Allianz GI’s ideas to avoid passing concessionary returns onto impact LPs

Balancing risk, return and maximum impact is ‘a lot of work’ and doable, says Matt Christensen, the asset manager’s global head of sustainable and impact investing.

The trade-off between impact and returns for the “bottom of the pyramid” – the poorest two-thirds of the global population – is not entirely fictitious, delegates at New Private MarketsImpact Investor Global Summit this month heard.
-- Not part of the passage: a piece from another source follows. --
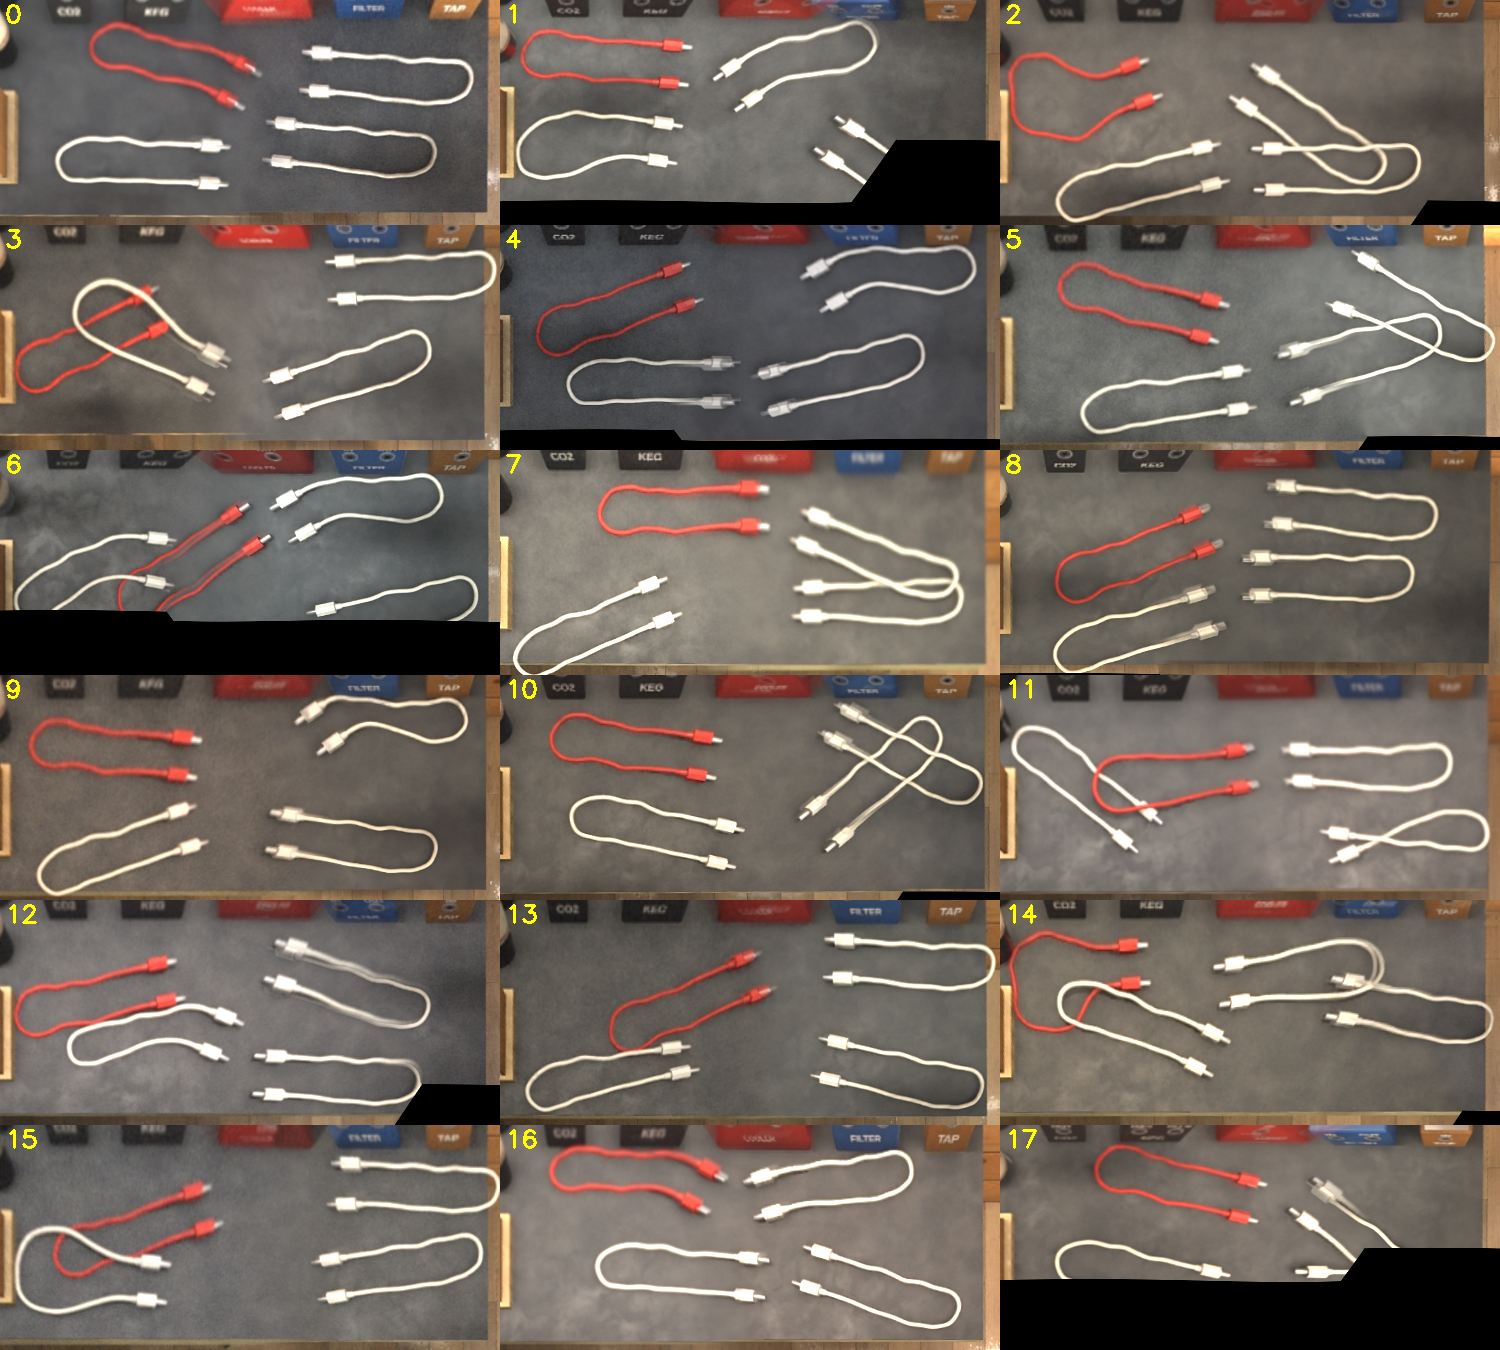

This supposedly inevitable trade-off often puts institutional investors off from impact investing, although many impact investors now see this as a myth that has been busted. Allianz Global Investors said it has a handful of ways to maximise impact while meeting institutional LPs’ expectations for risk-adjusted financial performance.

One method is “playing around with portfolio allocations”, said Matt Christensen, Allianz GI’s global head of sustainable and impact investing. “You can make some small trades within that composition” to include assets with higher impact and lower financial performance. Allianz GI does this for both direct investments into companies and fund commitments, said Christensen. The firm tells investor clients: “We are [delivering] a market rate return. That [does not mean] it is pure maximisation to the hilt”. This approach “gets the door open for dialogue” with clients about more concessionary impact investing.

Allianz GI also develops funds as “blended finance [strategies] and public-private partnerships”, said Christensen. Allianz GI has junior and senior tranches for emerging markets-focused private equity, private debt and venture capital funds. DFIs and investors with more risk appetite make up the junior tranches; the institutional investors in the senior tranches have more downside protection, which mitigates the lower projected returns, said Christensen. “Blended finance can be an effective tool, but it’s a lot of work.”

Christensen cited four vehicles that Allianz GI applies its blended finance approach to: Global Infrastructure Equity II, in market with a €1 billion target; Global Infrastructure and Energy Transition Debt, launched this year targeting €750 million; the Africa-focused Climate Action fund, in market and targeting €500 million; and AfricaGrow, a €200 million venture capital fund of funds that closed in 2019, according to NPM‘s database.